Hexen’s brow twitched.
“Yes…that might work. Can you…”
“I’ll make both,” Perry offered “And I’ll do research on auto-immune brain disorders in the meantime. I may need it.”
“And do be quick about it, sweetheart. We’ve hired some discrete doctors to diagnose solely based on Solaris’s behavior. They universally say that the disease seems to be eroding Solaris’s emotional control center faster than the rest of him.”
“Is that by design?” Perry asked.
“I Believe so. I think Scrape wanted to drag Solaris down to his own level and smear his legacy.”
“What a petty asshole. Is he not talking?” Perry asked.
“He’s not breathing.” Hexen said.
Perry sucked in a breath through his teeth.
“Solaris lost his temper and vaporized Scrape upon learning of his involvement.”
“Yikes,” Perry said. It was worse than he’d expected.

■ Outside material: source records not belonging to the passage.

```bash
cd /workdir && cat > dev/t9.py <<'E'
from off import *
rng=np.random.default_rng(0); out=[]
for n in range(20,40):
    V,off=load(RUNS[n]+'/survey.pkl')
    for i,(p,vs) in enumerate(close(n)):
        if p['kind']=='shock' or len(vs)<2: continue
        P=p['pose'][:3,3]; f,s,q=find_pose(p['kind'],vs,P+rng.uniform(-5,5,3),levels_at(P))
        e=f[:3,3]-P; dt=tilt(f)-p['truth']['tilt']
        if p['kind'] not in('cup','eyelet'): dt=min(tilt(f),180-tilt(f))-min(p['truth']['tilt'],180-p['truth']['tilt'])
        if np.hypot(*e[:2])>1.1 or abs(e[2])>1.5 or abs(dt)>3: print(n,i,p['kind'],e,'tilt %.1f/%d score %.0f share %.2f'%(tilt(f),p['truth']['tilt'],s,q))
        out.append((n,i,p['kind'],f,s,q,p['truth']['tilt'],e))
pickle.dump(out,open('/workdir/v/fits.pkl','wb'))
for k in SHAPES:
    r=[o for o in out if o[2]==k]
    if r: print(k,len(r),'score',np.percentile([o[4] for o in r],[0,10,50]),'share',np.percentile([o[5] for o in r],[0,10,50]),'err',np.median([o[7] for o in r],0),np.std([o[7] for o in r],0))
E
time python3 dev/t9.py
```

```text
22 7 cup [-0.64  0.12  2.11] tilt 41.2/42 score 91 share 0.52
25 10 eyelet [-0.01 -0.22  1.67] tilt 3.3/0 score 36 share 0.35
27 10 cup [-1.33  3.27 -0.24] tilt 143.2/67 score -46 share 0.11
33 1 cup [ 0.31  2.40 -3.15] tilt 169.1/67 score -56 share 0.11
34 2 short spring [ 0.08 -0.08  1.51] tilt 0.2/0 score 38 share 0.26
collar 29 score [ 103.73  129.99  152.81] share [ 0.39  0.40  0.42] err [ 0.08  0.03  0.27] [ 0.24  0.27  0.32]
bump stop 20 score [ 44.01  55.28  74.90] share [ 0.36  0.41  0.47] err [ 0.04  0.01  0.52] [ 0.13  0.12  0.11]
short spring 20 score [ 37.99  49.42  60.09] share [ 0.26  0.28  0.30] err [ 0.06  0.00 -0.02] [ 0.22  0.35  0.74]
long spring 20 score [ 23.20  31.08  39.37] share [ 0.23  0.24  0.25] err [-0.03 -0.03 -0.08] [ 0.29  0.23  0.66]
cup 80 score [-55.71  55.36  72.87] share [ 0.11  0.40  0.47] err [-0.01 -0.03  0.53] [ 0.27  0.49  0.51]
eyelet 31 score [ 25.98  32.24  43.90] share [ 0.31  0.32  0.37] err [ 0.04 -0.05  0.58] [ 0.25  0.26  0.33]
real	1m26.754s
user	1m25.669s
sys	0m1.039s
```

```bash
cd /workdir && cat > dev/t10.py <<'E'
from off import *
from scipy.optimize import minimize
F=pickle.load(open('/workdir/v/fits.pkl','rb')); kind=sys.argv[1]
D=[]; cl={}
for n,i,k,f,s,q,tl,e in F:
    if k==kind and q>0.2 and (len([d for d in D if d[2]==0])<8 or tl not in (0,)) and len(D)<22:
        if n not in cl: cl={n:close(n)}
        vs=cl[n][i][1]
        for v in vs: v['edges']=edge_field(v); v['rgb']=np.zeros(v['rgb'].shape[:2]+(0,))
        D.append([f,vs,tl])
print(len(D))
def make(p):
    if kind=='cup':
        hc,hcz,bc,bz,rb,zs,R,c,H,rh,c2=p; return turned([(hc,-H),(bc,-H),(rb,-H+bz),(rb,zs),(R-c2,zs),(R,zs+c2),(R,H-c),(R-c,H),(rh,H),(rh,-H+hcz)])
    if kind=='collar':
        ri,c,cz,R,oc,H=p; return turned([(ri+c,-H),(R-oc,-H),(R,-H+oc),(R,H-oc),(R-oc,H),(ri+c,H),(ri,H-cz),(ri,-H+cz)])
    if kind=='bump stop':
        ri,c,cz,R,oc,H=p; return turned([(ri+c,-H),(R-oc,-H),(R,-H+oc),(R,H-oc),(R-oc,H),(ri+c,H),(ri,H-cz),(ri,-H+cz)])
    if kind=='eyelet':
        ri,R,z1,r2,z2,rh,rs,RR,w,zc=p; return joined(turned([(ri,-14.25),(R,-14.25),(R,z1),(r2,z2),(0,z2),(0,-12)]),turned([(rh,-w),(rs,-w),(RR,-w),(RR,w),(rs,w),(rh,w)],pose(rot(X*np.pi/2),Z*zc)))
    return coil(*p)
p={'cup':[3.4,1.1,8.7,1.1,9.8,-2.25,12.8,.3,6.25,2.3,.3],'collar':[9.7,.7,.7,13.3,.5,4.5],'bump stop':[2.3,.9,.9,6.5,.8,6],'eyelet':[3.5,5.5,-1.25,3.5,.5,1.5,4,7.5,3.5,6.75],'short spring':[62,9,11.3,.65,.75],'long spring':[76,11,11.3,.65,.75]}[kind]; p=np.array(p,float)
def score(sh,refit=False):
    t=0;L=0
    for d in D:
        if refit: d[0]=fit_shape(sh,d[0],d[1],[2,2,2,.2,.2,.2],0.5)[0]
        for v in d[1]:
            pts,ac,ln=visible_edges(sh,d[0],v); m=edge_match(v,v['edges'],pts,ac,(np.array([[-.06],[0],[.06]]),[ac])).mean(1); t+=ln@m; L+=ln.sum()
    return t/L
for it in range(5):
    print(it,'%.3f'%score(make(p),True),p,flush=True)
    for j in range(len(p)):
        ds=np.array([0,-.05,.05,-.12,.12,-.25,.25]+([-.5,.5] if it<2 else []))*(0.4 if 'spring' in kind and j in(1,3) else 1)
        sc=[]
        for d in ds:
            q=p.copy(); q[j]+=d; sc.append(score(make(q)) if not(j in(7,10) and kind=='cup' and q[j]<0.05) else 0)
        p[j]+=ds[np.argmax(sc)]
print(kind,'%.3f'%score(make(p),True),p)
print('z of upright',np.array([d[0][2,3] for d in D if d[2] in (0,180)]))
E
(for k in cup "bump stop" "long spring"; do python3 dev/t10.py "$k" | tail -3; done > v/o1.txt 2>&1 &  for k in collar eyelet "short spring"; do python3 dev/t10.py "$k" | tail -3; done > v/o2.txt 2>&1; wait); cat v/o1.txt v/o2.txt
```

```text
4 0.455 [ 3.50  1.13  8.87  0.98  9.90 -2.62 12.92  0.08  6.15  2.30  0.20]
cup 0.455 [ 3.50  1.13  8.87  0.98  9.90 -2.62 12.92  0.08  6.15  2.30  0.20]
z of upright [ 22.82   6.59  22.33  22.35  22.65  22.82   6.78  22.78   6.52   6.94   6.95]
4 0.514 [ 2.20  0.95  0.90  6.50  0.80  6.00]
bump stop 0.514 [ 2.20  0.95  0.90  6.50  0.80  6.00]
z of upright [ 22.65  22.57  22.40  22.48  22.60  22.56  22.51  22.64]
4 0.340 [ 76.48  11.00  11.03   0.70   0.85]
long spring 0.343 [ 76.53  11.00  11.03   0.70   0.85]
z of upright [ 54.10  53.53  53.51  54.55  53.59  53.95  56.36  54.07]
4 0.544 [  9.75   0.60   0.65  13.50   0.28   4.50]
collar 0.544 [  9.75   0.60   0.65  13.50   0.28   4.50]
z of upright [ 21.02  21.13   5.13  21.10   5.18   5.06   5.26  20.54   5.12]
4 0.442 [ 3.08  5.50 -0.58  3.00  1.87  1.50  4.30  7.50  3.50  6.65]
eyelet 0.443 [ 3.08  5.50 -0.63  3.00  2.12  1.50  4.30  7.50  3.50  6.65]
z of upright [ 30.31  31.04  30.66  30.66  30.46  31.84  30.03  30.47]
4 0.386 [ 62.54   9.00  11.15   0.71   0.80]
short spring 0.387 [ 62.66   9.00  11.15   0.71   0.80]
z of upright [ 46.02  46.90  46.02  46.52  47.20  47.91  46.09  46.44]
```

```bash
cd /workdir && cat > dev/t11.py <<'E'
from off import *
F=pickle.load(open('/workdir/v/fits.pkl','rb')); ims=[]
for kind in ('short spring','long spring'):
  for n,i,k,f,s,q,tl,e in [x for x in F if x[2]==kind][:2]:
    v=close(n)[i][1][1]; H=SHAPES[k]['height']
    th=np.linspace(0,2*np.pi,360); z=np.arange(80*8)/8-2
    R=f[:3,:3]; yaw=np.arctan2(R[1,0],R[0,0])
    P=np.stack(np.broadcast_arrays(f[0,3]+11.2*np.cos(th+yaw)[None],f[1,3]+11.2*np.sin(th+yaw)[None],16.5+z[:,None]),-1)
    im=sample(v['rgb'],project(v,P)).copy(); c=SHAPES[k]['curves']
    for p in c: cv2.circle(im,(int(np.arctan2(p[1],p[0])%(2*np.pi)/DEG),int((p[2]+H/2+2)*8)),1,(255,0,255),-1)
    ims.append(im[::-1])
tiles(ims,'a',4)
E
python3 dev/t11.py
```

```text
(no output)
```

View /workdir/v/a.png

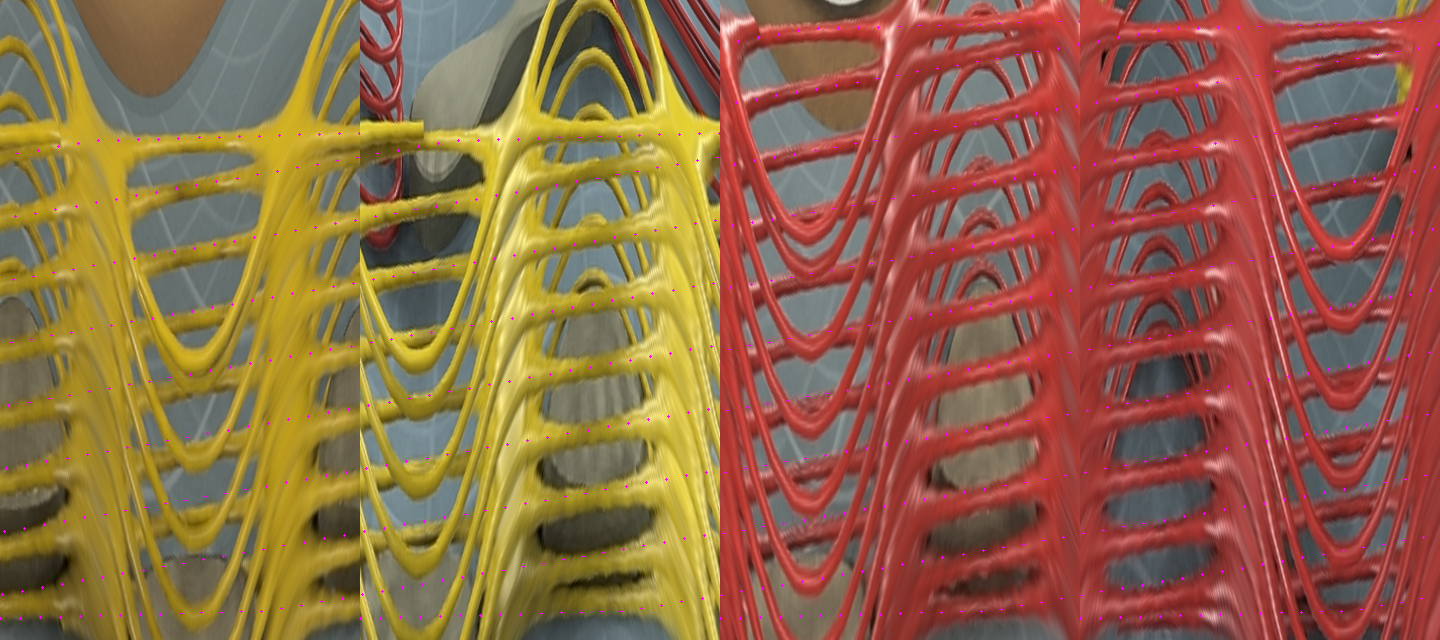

“If you’re going to try something to help, you’d better be fast.” Hexen said. “Solaris is now spending all his time as light to halt the disease, but every now and then he needs to make a public appearance. Like your wedding.”
“Each public appearance is taking time off the clock. One more outburst like the one that ended Scrape and the Anchors will have to take action.”
Hexen scanned the surrounding supers.
“He’s losing memories. I don’t need to remind any of you that Solaris’s background is less than pleasant, and built on a foundation of paranoia and tightly controlled violence. If he begins to regress…we do not need a world-ending threat re-enacting his PTSD from gang warfare in the seventies.”
Perry nodded.
“I’ll get right on it.”
Perry stood and rounded up the kids.
“And Paradox?” Hexen said.
“Yeah?”
“Be careful what you say and who you say it to. You never saw much of it, but Solaris has always been paranoid. This disease…it’s making things worse. He may assume you’re trying to kill him.”
“Why would he assume that?” Perry asked.
“I can help with that,” Mechanaut said, turning towards the wall, a bright light projecting from his palm.
The wall blinked to life as a list of events began to scroll past.
“This is the list of times people close to Solaris have tried to kill, control, or depose him in the past.”
It was a long list.
“Oh.” Perry muttered as the events scrolled past, processing each of them and matching them to his knowledge of specific super deaths and disappearances. A long history of turmoil, sixty years in the making. “Damn.”
“Alright kiddos, we’re heading out. We’ve got more stops to make today.”
“Aww…” Sera and Gareth pouted, but Perry managed to bribe them into leaving their grandparents laps.
Honestly, Mom made more of a fuss about the twins leaving than they did, but everyone had work to do.
Perry gave everyone a firm goodbye and left them to unpackage the news with Mechanaut and Locust, while Perry popped through the portal.
They arrived at a little clinic in the middle of Funkytown.
“Aww…not Great Gramma…” Sera sulked. “Why are you taking us here?”
“Because when you’ve got small children with you, you’re temporarily safe from monsters. It’s monster movie rules.” Perry said, pinching her cheek.